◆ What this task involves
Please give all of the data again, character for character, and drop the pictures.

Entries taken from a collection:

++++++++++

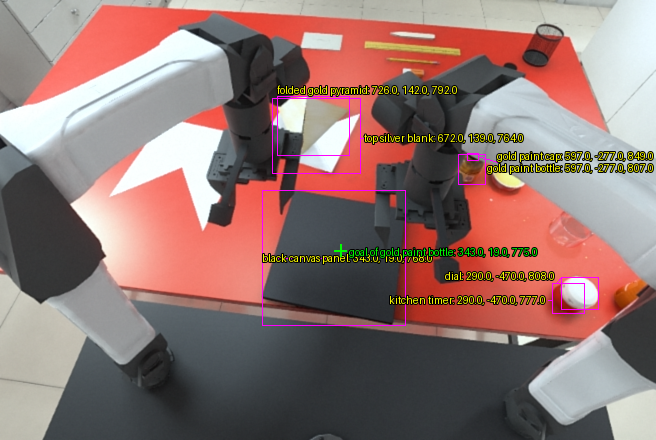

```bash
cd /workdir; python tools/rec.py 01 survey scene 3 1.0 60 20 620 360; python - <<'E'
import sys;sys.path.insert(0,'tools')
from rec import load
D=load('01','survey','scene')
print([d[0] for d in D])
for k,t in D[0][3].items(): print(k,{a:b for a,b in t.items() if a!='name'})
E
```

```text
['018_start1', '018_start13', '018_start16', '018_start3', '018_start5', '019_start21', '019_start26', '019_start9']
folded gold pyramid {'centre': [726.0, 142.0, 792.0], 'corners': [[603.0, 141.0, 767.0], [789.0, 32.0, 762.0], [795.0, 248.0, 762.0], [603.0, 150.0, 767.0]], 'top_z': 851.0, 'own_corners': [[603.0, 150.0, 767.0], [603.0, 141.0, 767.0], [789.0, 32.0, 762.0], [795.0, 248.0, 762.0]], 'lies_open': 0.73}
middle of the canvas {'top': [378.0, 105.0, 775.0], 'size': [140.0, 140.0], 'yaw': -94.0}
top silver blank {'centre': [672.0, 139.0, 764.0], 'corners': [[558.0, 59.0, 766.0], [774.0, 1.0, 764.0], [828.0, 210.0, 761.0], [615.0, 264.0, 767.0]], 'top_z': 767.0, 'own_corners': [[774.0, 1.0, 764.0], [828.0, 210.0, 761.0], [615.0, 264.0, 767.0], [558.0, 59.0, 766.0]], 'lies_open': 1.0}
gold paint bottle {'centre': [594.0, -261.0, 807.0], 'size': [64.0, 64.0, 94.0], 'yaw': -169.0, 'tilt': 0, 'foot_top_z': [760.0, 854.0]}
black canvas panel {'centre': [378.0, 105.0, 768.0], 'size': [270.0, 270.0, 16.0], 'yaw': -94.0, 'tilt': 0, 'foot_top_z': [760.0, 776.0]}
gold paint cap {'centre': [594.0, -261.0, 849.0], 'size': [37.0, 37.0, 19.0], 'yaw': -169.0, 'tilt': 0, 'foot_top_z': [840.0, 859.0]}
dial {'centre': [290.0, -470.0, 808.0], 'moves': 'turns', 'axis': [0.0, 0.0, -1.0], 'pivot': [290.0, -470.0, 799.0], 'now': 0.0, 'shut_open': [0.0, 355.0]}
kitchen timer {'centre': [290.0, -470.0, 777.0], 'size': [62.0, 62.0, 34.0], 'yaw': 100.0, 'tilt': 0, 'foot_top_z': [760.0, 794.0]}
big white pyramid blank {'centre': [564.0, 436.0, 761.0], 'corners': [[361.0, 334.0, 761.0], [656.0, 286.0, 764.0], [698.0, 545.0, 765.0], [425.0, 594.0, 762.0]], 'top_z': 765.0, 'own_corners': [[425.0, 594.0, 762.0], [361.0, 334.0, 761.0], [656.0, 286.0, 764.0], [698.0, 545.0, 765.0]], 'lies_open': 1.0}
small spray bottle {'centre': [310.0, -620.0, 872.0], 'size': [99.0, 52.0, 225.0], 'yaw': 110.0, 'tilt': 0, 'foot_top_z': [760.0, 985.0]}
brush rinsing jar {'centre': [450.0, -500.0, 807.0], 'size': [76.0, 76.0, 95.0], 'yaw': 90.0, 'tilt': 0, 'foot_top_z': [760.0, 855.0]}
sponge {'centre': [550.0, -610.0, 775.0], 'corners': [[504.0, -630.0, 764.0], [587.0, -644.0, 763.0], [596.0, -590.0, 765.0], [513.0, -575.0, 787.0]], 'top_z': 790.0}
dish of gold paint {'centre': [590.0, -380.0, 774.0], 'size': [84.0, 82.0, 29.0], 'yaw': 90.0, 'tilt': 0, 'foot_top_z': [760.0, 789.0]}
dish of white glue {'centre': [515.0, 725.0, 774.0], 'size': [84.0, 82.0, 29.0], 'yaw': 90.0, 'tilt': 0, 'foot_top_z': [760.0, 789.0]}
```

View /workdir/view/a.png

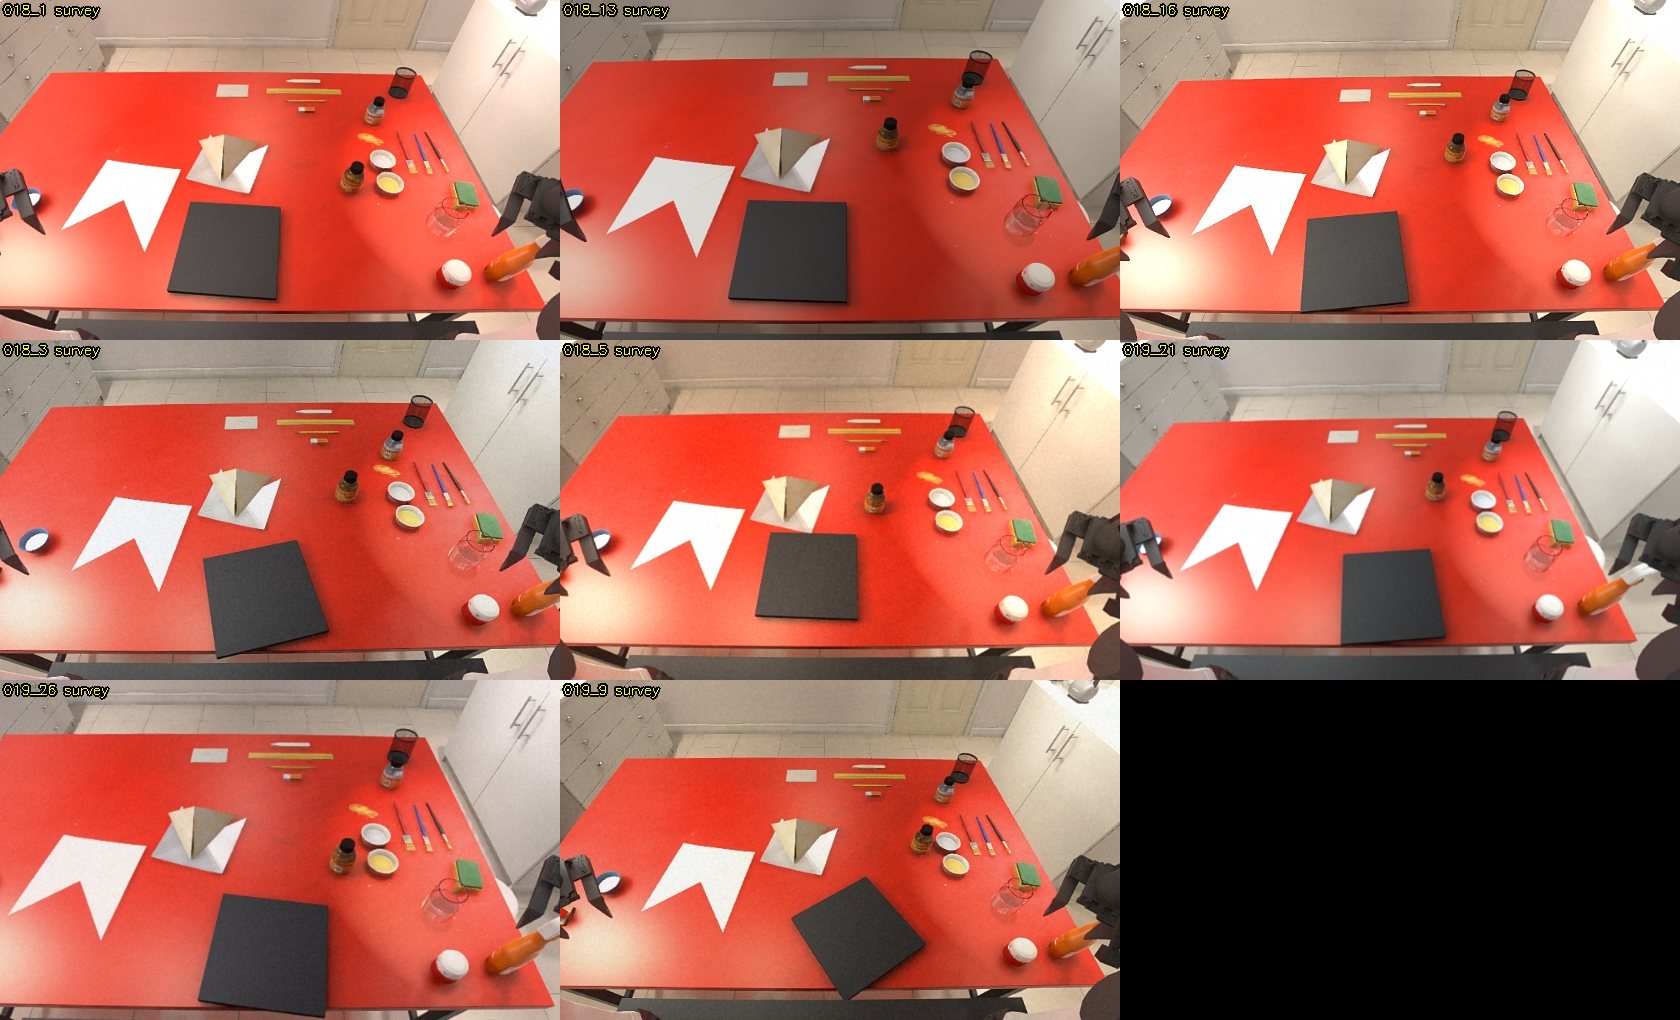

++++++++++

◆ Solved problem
```bash
cd /workdir; python tools/rec.py 01 survey scene 3 1.0 60 20 620 360; python - <<'E'
import sys;sys.path.insert(0,'tools')
from rec import load
D=load('01','survey','scene')
print([d[0] for d in D])
for k,t in D[0][3].items(): print(k,{a:b for a,b in t.items() if a!='name'})
E
```

```text
['018_start1', '018_start13', '018_start16', '018_start3', '018_start5', '019_start21', '019_start26', '019_start9']
folded gold pyramid {'centre': [726.0, 142.0, 792.0], 'corners': [[603.0, 141.0, 767.0], [789.0, 32.0, 762.0], [795.0, 248.0, 762.0], [603.0, 150.0, 767.0]], 'top_z': 851.0, 'own_corners': [[603.0, 150.0, 767.0], [603.0, 141.0, 767.0], [789.0, 32.0, 762.0], [795.0, 248.0, 762.0]], 'lies_open': 0.73}
middle of the canvas {'top': [378.0, 105.0, 775.0], 'size': [140.0, 140.0], 'yaw': -94.0}
top silver blank {'centre': [672.0, 139.0, 764.0], 'corners': [[558.0, 59.0, 766.0], [774.0, 1.0, 764.0], [828.0, 210.0, 761.0], [615.0, 264.0, 767.0]], 'top_z': 767.0, 'own_corners': [[774.0, 1.0, 764.0], [828.0, 210.0, 761.0], [615.0, 264.0, 767.0], [558.0, 59.0, 766.0]], 'lies_open': 1.0}
gold paint bottle {'centre': [594.0, -261.0, 807.0], 'size': [64.0, 64.0, 94.0], 'yaw': -169.0, 'tilt': 0, 'foot_top_z': [760.0, 854.0]}
black canvas panel {'centre': [378.0, 105.0, 768.0], 'size': [270.0, 270.0, 16.0], 'yaw': -94.0, 'tilt': 0, 'foot_top_z': [760.0, 776.0]}
gold paint cap {'centre': [594.0, -261.0, 849.0], 'size': [37.0, 37.0, 19.0], 'yaw': -169.0, 'tilt': 0, 'foot_top_z': [840.0, 859.0]}
dial {'centre': [290.0, -470.0, 808.0], 'moves': 'turns', 'axis': [0.0, 0.0, -1.0], 'pivot': [290.0, -470.0, 799.0], 'now': 0.0, 'shut_open': [0.0, 355.0]}
kitchen timer {'centre': [290.0, -470.0, 777.0], 'size': [62.0, 62.0, 34.0], 'yaw': 100.0, 'tilt': 0, 'foot_top_z': [760.0, 794.0]}
big white pyramid blank {'centre': [564.0, 436.0, 761.0], 'corners': [[361.0, 334.0, 761.0], [656.0, 286.0, 764.0], [698.0, 545.0, 765.0], [425.0, 594.0, 762.0]], 'top_z': 765.0, 'own_corners': [[425.0, 594.0, 762.0], [361.0, 334.0, 761.0], [656.0, 286.0, 764.0], [698.0, 545.0, 765.0]], 'lies_open': 1.0}
small spray bottle {'centre': [310.0, -620.0, 872.0], 'size': [99.0, 52.0, 225.0], 'yaw': 110.0, 'tilt': 0, 'foot_top_z': [760.0, 985.0]}
brush rinsing jar {'centre': [450.0, -500.0, 807.0], 'size': [76.0, 76.0, 95.0], 'yaw': 90.0, 'tilt': 0, 'foot_top_z': [760.0, 855.0]}
sponge {'centre': [550.0, -610.0, 775.0], 'corners': [[504.0, -630.0, 764.0], [587.0, -644.0, 763.0], [596.0, -590.0, 765.0], [513.0, -575.0, 787.0]], 'top_z': 790.0}
dish of gold paint {'centre': [590.0, -380.0, 774.0], 'size': [84.0, 82.0, 29.0], 'yaw': 90.0, 'tilt': 0, 'foot_top_z': [760.0, 789.0]}
dish of white glue {'centre': [515.0, 725.0, 774.0], 'size': [84.0, 82.0, 29.0], 'yaw': 90.0, 'tilt': 0, 'foot_top_z': [760.0, 789.0]}
```

View /workdir/view/a.png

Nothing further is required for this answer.